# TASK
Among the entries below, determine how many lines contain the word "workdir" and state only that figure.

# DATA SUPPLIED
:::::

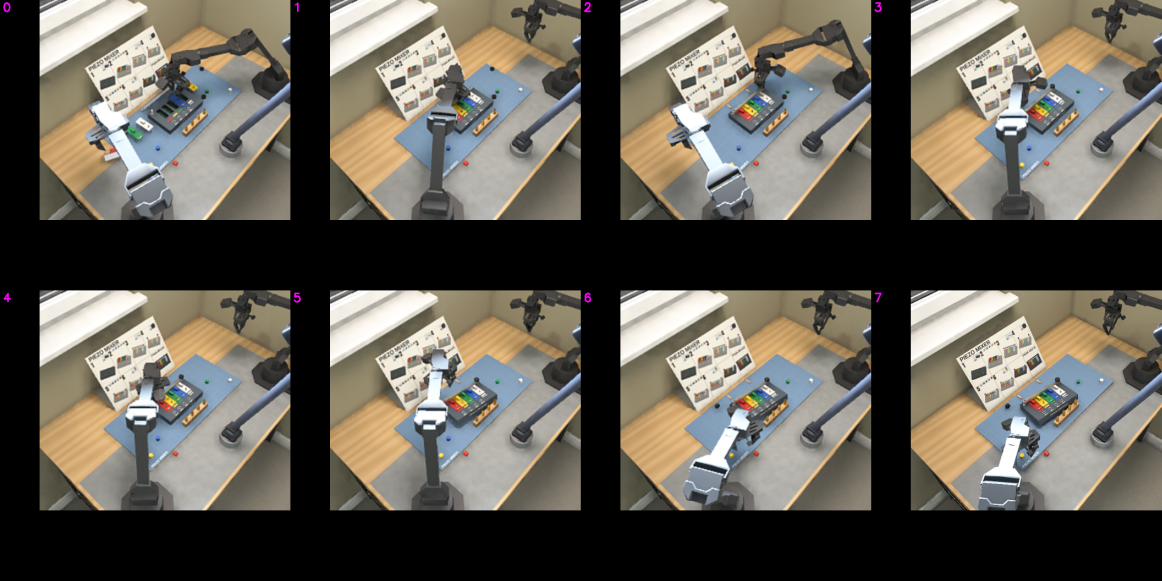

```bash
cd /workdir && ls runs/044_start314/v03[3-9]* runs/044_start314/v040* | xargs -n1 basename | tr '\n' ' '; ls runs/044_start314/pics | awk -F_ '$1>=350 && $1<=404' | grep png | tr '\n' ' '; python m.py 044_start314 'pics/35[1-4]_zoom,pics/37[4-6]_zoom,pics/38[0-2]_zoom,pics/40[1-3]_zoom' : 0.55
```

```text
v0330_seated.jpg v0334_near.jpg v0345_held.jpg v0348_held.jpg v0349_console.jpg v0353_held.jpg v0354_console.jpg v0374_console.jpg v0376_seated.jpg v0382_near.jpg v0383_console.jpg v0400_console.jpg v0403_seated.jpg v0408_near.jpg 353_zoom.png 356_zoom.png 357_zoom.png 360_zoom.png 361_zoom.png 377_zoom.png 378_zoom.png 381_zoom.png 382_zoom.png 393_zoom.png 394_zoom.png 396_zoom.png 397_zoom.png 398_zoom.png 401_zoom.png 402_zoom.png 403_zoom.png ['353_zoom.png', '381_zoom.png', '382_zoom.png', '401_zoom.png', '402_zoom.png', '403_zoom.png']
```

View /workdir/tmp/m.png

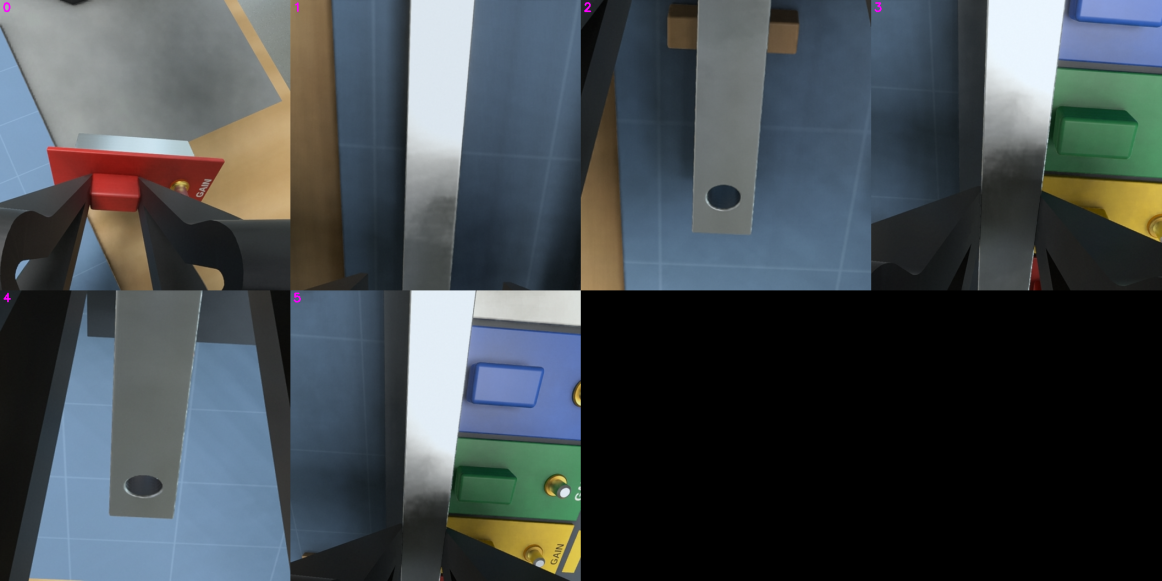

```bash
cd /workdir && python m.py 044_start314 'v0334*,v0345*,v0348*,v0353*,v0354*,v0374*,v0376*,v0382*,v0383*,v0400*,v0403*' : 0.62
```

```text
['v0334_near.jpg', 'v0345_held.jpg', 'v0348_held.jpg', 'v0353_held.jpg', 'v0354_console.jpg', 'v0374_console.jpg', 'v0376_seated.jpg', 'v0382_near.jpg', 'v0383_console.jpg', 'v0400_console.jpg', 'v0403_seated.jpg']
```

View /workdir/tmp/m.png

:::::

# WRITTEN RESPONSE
4